Now halfway through its six chapters, the third episode of The Falcon and the Winter Soldier -Marvel’s buddy-thriller pairing two of Captain America’s closest friends and allies- is at the point where it needs to start becoming more than just an expository set-up. I’m not sure it’s quite there yet.
With our heroes Sam Wilson (Anthony Mackie) and Bucky Barnes (Sebastian Stan) tracking the activities of a faction of terrorists/freedom fighters going by the name of Flag-Smashers (a hilarious name, still), the two are turned on to the group’s apparent super soldier fighters and look for some unsavory company in aid of their search. Baron Zemo (Daniel Brühl) has been locked up since the events of Captain America: Civil War, in which he was revealed to be working old Hydra connections and the manipulator of Bucky during his time as the brainwashed Winter Soldier. Their link to the international underworld, Bucky and Sam lock arms with Zemo for a jaunt about the black market community of Madripoor, hoping to pick up a lead on the Flag-Smashers and their super-powered connections. Shootouts, stabbings, and the like follow.
So, with that attention to logic in mind, it was with bemusement that I watched Sam and Bucky seemingly snap their fingers and extradite Zemo from a maximum-security prison just like that. Funnier still is that Zemo, an international terrorist responsible for literally bombing the UN, strips from his prison skin and returns to a private jet and butler, as if his fortune wouldn’t be pined and confiscated. It’s straight-up silly.
I’ll reiterate once again that yes, you’re probably not watching The Falcon and the Winter Soldier to figure out the government’s policy on seizing supervillain assets. But the inconsistency with which this and other MCU works approach their stories and logic becomes grating. The plot moves as slow or as fast as the writers will it, so long as we can end up at a punchy barroom brawl or an edgy shootout in a container yard.
The third episode feels especially ludicrous in how, just as some irritating, cocky scientist (Olli Haaskivi) is spilling his Super Soldier Serum secrets (the drug that birthed Captain America, and now the Flag-Smashers, is literally called that) to the gang, explosions take over as arbitrary thugs pop up for an action scene. Or when an undercover rendezvous amidst the off-the-grid criminal community of Madripoor is just a showcase for some “humor” at the expense of Sam, undercover as an eccentric criminal, ultimately culminating in some asinine punch-fest.
The Madripoor scenes, in particular, felt like a poor man’s John Wick and feeling this as I was watching felt validating to learn the episode was written by Derek Kolstad, the creator of the powerhouse Keanu franchise. Something about Marvel must be holding Kolstad’s punches because John Wick this ain’t.

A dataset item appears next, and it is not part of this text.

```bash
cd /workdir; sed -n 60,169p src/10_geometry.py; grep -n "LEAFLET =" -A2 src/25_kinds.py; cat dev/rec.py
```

Much in the way the first episodes wore me down, The Falcon and the Winter Soldier is just weighed down by cliched dialogue and a lack of a strong narrative. The Flag-Smashers continue to be off in their own scenes, the enigmatic young leader Karli Morgenthau (Erin Kellyman) clearly a “villain” with a heart, she and her goons liberating supplies from armed government camps to distribute to the needy. Whereas Sam and Bucky see super soldiers running rampant, we see a Robin Hood cause, with the obvious implication being that there’s going to be a bigger fish to fry by the time our boys catch up with the Flag-Smashers.
But with lines like “It’s pushing you off the deep end,” The Falcon and the Winter Soldier isn’t getting by on its character work. Stan and Mackie are solid enough in their roles, but the irritated odd couple banter amidst gunfire only holds up for laughs and “character development” for so long. I simply don’t see a resolution in which The Falcon and the Winter Soldier ends up slotting into the MCU canon as a cherished entry.
Sure, we’ll likely wind up seeing some development over the controversial mantle left by Steve Rogers, with the new Captain America shoes filled by the gung-ho and green John Walker (Wyatt Russell) who, by the way, is relegated to mere moments of treading the tracks left by Sam and Bucky this episode. But Walker being benched in the narrative so quickly after the show made such a faux-big deal out of his unworthiness in the second episode is indicative of Falcon and the Winter Soldier‘s predictability and safe, boring story. Track down some paramilitary goofballs who aren’t so bad after all, and string us along for the big bad who we really ought to care about…but only once we reach the finale.